Chevron Corporation is an American multinational energy corporation. One of the successor companies of Standard Oil, it is headquartered in San Ramon, California, and active in more than 180 countries. Chevron is engaged in every aspect of the oil and natural gas industries, including hydrocarbon exploration and production; refining, marketing and transport; chemicals manufacturing and sales; and power generation. It was also one of the Seven Sisters that dominated the global petroleum industry from the mid-1940s to the 1970s.

Chevron is one of the largest companies in the world and the second largest oil company in the United States, only behind ExxonMobil. As of August 2021, Chevron ranked 27th in the Fortune 500 with a yearly revenue of $94.7 billion and market valuation of $190 billion. In the 2020 Forbes Global 2000, Chevron was ranked as the 61st-largest public company in the world.

Chevron's downstream operations manufacture and sell products such as fuels, lubricants, additives, and petrochemicals. The company's most significant areas of operations are the west coast of North America, the U.S. Gulf Coast, Southeast Asia, South Korea and Australia. In 2018, the company produced an average of 791,000 barrels of net oil-equivalent per day in United States.

Chevron has been subject to numerous controversies arising out of its activities, the most notable of which being related to its activities and inherited liabilities from its acquisition of Texaco in the Lago Agrio oil field, which include allegations of both Chevron and Texaco collectively dumping 18 billion tons of toxic waste and spilling 17 million gallons of petroleum. Chevron and Texaco's activities were the subject of a lawsuit Chevron lost to Ecuadorian residents defended in Ecuadorian court by Steven Donziger. Due to false accusations of Donziger bribing the Ecuadorian court and the subsequent disbarment and criminal contempt charges against Donziger, Chevron was accused by environmentalists and human rights groups of jailing Donziger and compelling the US government to deny Donziger due process of law.

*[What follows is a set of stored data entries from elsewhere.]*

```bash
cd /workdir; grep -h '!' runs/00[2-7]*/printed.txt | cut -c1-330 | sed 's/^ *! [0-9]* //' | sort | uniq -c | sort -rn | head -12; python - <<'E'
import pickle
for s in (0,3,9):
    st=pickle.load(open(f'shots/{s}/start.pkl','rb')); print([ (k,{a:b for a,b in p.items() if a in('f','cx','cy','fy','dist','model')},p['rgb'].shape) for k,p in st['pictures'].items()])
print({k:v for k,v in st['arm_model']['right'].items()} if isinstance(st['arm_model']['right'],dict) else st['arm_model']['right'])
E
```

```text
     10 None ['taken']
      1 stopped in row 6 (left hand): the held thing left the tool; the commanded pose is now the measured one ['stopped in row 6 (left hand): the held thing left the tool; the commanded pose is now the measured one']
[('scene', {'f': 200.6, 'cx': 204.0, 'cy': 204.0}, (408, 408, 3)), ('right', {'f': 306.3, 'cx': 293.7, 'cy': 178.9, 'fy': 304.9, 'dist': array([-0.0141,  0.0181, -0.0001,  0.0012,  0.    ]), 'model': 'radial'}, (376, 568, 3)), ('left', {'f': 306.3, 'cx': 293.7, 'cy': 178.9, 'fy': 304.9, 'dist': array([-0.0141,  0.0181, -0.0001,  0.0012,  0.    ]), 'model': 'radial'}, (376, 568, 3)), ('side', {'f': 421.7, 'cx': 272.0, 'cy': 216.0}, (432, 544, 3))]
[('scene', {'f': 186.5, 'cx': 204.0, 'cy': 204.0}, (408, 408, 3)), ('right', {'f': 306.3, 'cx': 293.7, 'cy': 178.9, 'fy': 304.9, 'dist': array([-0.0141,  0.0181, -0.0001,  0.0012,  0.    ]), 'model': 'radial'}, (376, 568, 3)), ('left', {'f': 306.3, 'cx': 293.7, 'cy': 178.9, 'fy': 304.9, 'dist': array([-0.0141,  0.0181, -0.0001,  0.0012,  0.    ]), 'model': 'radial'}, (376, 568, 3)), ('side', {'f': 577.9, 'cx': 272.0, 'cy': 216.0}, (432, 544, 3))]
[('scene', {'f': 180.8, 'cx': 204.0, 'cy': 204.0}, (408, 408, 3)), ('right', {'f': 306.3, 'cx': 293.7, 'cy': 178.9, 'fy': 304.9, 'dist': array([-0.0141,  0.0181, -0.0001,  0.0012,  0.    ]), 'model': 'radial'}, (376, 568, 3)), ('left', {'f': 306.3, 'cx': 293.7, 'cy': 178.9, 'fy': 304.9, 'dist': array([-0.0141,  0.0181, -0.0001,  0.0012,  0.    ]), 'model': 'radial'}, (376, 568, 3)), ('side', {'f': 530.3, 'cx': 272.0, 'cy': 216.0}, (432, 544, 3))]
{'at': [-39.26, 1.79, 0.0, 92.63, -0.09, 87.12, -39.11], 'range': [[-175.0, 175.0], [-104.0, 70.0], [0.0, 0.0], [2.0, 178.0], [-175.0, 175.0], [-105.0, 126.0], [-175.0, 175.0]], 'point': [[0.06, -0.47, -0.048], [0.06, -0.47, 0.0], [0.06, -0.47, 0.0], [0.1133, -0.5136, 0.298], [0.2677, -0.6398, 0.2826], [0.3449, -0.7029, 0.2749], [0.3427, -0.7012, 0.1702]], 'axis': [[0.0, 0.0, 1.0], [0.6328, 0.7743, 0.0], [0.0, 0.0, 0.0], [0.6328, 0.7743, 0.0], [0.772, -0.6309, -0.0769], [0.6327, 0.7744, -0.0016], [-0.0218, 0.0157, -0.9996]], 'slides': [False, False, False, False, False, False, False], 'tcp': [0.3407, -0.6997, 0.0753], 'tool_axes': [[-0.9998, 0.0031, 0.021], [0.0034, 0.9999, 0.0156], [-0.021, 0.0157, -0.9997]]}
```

Chevron has a crude refining capacity in the United States of approximately 1.0 million barrels per day. Refineries are in Richmond and El Segundo, California; North Salt Lake, Utah; Pasadena, Texas and Pascagoula, Mississippi.


As of December 31, 2018, Chevron had approximately 48,600 employees (including about 3,600 service station employees). Approximately 24,800 employees (including about 3,300 service station employees), or 51 percent, were employed in U.S. operations.

In October 2015, Chevron announced that it is cutting up to 7,000 jobs, or 11 percent of its workforce. Because of the COVID-19 pandemic and 2020 Russia–Saudi Arabia oil price war, Chevron announced reductions of 10–15% of its workforce.


Chevron's corporate headquarters are located in a 92-acre campus in San Ramon, California. The company moved there in 2002 from its earlier headquarters at 555 Market Street in San Francisco, California, the city where it had been located since its inception in 1879. Chevron also operates from office towers in Houston, Texas, where it purchased 1500 Louisiana Street and 1400 Smith Street, the former headquarters of failed Texas energy giant Enron. Chevron is also planning a new office tower in downtown Houston next to its existing properties at 1600 Louisiana Street. The building will stand 50-stories and 832 feet. Upon completion, it will be the fourth tallest building in Houston and the first 50-story building constructed there in nearly 30 years.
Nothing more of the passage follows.